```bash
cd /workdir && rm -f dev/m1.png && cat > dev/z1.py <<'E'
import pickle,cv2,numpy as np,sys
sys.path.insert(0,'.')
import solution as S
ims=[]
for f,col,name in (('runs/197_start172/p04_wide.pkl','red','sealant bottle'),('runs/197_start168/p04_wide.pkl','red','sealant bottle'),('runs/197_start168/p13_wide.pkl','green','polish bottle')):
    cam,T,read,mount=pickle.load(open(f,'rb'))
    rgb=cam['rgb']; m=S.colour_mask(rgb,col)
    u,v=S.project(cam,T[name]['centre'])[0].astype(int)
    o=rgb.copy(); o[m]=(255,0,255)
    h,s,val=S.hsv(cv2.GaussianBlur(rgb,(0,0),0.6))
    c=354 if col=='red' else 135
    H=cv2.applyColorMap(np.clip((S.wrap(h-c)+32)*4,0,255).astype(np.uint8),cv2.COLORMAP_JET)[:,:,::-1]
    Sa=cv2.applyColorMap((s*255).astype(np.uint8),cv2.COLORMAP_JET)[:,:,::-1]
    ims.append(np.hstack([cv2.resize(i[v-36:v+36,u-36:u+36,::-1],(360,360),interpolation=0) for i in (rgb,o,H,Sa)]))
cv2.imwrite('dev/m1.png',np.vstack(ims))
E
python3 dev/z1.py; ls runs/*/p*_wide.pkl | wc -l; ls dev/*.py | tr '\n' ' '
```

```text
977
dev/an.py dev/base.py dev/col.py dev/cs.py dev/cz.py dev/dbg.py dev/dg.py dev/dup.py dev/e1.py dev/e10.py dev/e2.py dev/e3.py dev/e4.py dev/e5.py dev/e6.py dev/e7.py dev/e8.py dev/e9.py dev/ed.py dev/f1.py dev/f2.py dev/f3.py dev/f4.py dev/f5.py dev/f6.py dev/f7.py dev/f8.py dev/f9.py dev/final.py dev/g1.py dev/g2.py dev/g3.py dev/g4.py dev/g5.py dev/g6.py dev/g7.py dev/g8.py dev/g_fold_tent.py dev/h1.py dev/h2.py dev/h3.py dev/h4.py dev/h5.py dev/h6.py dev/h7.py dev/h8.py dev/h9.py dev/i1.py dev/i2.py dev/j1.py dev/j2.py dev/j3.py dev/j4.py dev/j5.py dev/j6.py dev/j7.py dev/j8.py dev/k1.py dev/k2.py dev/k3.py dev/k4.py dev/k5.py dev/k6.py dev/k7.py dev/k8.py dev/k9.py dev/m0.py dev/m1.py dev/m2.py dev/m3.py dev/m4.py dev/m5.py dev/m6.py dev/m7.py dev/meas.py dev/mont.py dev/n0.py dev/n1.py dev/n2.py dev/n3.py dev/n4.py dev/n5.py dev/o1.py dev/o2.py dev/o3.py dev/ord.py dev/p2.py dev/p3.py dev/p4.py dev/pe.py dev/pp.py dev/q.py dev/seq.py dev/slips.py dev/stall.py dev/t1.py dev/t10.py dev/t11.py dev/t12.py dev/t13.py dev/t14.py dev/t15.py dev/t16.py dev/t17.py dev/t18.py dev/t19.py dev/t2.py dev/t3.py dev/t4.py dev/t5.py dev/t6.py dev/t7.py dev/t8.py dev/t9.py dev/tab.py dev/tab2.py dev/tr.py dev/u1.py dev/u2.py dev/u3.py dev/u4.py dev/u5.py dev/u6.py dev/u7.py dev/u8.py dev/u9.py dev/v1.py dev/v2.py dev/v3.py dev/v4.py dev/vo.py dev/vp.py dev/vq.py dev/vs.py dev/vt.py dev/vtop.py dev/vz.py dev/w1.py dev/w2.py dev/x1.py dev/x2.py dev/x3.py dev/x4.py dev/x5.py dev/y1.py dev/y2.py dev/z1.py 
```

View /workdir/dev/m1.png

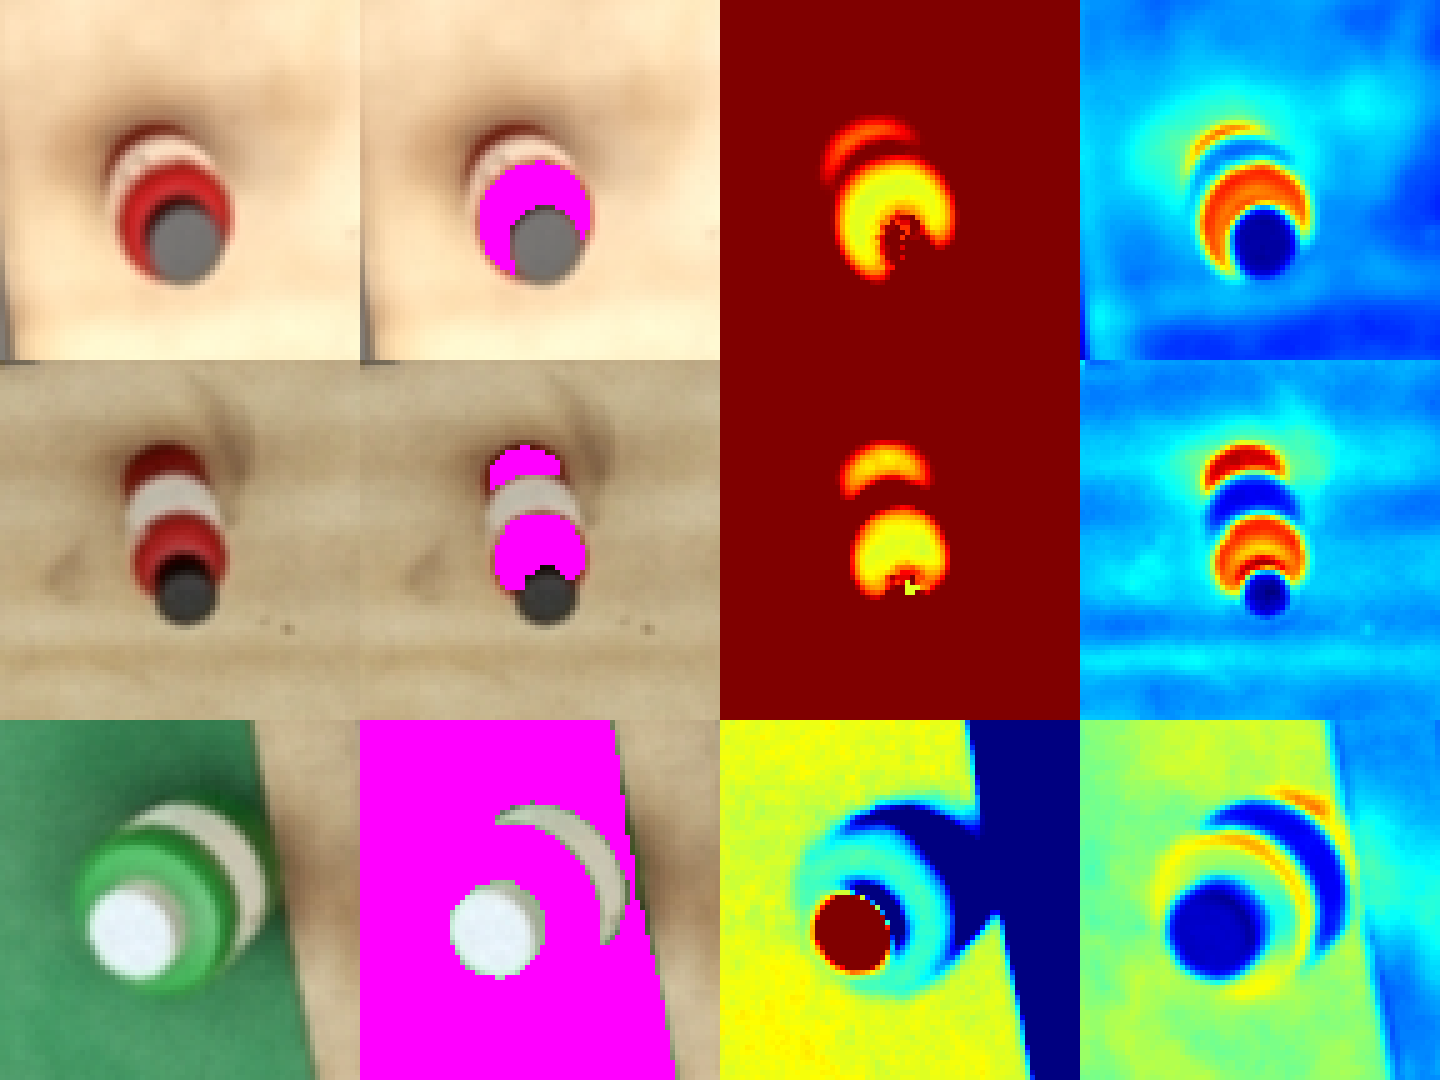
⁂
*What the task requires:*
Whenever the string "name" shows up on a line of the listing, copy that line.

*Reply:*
for f,col,name in (('runs/197_start172/p04_wide.pkl','red','sealant bottle'),('runs/197_start168/p04_wide.pkl','red','sealant bottle'),('runs/197_start168/p13_wide.pkl','green','polish bottle')):
    u,v=S.project(cam,T[name]['centre'])[0].astype(int)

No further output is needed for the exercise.